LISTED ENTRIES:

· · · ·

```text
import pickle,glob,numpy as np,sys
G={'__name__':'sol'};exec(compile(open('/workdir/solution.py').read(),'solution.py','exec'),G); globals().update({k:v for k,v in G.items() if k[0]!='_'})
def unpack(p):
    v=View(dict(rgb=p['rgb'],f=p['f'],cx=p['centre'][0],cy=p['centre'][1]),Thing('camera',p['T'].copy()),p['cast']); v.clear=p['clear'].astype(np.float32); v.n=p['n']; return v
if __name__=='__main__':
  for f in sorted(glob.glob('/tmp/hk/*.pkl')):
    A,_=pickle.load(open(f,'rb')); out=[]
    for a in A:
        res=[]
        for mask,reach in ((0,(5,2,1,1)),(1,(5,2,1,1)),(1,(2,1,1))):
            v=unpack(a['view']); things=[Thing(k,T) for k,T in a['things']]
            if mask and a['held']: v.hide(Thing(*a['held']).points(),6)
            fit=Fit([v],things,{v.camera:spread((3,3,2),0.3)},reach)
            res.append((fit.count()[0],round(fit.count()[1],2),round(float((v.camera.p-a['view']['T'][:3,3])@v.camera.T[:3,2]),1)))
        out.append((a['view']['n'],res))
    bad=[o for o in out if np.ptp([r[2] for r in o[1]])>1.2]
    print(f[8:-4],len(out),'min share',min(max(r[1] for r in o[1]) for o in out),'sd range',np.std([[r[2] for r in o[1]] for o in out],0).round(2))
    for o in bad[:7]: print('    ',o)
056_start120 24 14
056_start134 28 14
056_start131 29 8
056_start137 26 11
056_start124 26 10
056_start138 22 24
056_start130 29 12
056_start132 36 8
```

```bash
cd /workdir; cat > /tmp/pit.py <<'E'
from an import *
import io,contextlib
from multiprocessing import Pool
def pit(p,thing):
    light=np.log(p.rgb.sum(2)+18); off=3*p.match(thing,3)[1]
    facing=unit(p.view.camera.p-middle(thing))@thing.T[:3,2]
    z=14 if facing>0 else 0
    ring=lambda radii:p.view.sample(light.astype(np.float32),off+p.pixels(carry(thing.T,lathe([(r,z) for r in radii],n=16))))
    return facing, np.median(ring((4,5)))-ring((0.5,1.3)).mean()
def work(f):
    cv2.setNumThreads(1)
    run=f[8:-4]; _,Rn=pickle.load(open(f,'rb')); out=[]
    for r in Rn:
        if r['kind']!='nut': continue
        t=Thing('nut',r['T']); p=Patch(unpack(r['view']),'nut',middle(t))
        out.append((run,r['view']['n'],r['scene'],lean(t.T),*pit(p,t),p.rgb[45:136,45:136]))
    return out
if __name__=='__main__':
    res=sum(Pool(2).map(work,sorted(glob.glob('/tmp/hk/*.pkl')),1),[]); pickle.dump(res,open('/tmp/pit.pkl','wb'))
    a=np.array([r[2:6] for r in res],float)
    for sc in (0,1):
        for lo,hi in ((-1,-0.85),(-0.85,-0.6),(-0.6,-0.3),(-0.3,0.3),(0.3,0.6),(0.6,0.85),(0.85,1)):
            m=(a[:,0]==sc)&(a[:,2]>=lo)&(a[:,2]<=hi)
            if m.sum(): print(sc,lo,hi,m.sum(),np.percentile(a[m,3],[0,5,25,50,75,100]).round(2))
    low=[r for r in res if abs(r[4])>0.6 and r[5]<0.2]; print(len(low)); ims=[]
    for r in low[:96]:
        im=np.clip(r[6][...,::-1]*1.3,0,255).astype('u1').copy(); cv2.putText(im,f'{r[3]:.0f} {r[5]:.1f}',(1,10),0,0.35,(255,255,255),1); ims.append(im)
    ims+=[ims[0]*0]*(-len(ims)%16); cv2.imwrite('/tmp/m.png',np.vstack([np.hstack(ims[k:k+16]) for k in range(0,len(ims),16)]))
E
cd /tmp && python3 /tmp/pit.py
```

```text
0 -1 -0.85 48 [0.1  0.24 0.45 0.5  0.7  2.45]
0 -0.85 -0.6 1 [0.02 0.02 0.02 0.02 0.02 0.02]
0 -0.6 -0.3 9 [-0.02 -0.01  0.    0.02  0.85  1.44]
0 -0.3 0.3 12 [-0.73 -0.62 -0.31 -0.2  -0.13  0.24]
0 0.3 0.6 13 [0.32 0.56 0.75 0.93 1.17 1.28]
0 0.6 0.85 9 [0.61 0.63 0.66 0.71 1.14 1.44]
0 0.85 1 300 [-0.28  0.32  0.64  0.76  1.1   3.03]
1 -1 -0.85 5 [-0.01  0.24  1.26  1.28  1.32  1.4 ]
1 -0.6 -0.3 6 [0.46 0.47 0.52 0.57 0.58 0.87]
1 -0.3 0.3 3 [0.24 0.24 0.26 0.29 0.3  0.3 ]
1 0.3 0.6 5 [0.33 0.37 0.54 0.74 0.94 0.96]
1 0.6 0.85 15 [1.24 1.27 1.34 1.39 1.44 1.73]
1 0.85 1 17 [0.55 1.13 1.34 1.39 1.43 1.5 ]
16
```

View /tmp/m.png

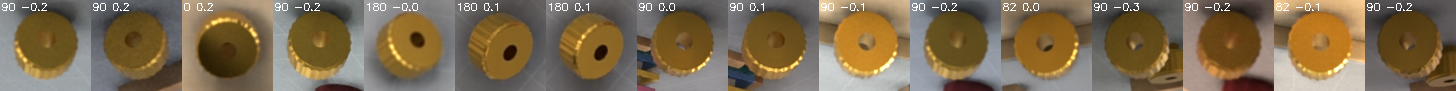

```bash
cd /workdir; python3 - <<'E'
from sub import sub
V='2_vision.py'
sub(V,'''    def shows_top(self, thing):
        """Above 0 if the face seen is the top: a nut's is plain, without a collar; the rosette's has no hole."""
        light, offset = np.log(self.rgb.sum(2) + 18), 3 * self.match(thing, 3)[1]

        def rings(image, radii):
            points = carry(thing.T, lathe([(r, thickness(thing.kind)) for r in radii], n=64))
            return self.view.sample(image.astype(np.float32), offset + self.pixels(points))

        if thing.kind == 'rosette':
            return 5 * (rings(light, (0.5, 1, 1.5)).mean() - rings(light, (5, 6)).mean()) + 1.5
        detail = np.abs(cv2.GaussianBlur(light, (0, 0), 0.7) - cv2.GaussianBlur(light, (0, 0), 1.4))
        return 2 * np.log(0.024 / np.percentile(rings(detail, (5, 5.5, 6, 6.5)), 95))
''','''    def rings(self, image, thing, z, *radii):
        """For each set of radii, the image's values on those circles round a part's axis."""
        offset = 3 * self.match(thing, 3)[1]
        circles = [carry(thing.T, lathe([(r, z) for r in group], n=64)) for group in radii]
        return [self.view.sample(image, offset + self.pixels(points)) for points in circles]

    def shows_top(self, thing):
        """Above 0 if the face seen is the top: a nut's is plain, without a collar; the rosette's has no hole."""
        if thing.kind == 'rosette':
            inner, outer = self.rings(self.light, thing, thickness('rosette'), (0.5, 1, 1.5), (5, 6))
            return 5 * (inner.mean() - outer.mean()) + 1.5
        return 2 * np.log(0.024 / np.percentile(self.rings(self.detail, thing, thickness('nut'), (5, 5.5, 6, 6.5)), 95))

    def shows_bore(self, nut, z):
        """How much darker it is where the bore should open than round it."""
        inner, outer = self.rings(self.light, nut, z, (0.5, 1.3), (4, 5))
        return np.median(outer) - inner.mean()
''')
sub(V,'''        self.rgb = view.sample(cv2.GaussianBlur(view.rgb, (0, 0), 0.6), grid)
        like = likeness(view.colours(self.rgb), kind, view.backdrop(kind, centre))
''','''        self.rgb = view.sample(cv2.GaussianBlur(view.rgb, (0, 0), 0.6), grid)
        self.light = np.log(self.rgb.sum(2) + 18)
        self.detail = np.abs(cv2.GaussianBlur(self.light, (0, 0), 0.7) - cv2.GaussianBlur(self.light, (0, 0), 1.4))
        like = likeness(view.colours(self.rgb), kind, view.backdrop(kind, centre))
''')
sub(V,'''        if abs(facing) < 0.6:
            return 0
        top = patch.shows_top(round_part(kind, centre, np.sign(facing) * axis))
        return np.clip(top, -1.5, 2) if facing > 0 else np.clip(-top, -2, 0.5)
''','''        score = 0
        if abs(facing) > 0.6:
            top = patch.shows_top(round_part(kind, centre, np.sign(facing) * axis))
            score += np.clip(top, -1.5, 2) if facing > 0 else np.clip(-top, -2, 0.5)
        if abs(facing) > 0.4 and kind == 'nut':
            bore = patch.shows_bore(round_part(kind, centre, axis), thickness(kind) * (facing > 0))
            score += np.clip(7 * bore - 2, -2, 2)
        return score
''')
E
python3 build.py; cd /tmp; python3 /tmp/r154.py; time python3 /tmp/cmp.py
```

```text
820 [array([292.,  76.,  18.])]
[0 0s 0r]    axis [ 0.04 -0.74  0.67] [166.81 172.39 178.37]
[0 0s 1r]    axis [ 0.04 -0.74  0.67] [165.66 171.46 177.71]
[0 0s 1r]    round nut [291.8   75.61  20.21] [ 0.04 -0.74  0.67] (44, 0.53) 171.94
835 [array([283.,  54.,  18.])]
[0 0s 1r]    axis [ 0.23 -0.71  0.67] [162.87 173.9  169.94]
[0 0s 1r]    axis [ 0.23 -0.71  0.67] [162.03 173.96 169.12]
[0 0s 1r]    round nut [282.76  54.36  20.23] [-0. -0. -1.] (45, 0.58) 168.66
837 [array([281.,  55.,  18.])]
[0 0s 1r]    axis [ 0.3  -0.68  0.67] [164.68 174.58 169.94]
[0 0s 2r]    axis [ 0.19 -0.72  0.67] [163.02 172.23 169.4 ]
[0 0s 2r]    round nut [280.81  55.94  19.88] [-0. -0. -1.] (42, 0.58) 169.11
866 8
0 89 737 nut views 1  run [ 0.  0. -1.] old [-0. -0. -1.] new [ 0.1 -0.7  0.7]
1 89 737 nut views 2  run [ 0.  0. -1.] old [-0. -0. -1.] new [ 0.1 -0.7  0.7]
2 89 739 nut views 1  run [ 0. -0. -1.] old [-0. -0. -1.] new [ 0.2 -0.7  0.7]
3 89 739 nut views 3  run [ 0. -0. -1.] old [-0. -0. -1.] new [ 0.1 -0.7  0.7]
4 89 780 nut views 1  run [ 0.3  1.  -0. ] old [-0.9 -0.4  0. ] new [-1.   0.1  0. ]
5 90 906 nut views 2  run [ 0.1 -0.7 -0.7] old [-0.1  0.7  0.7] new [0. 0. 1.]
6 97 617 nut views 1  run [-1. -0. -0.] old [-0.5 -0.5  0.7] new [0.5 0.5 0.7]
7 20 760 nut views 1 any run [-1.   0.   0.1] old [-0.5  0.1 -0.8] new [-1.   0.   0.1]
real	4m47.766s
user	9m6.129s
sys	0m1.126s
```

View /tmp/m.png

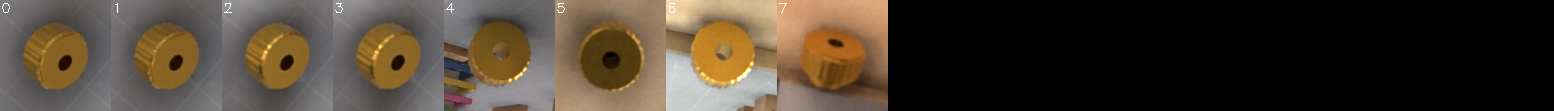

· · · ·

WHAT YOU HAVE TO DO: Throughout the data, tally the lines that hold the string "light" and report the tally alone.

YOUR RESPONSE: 9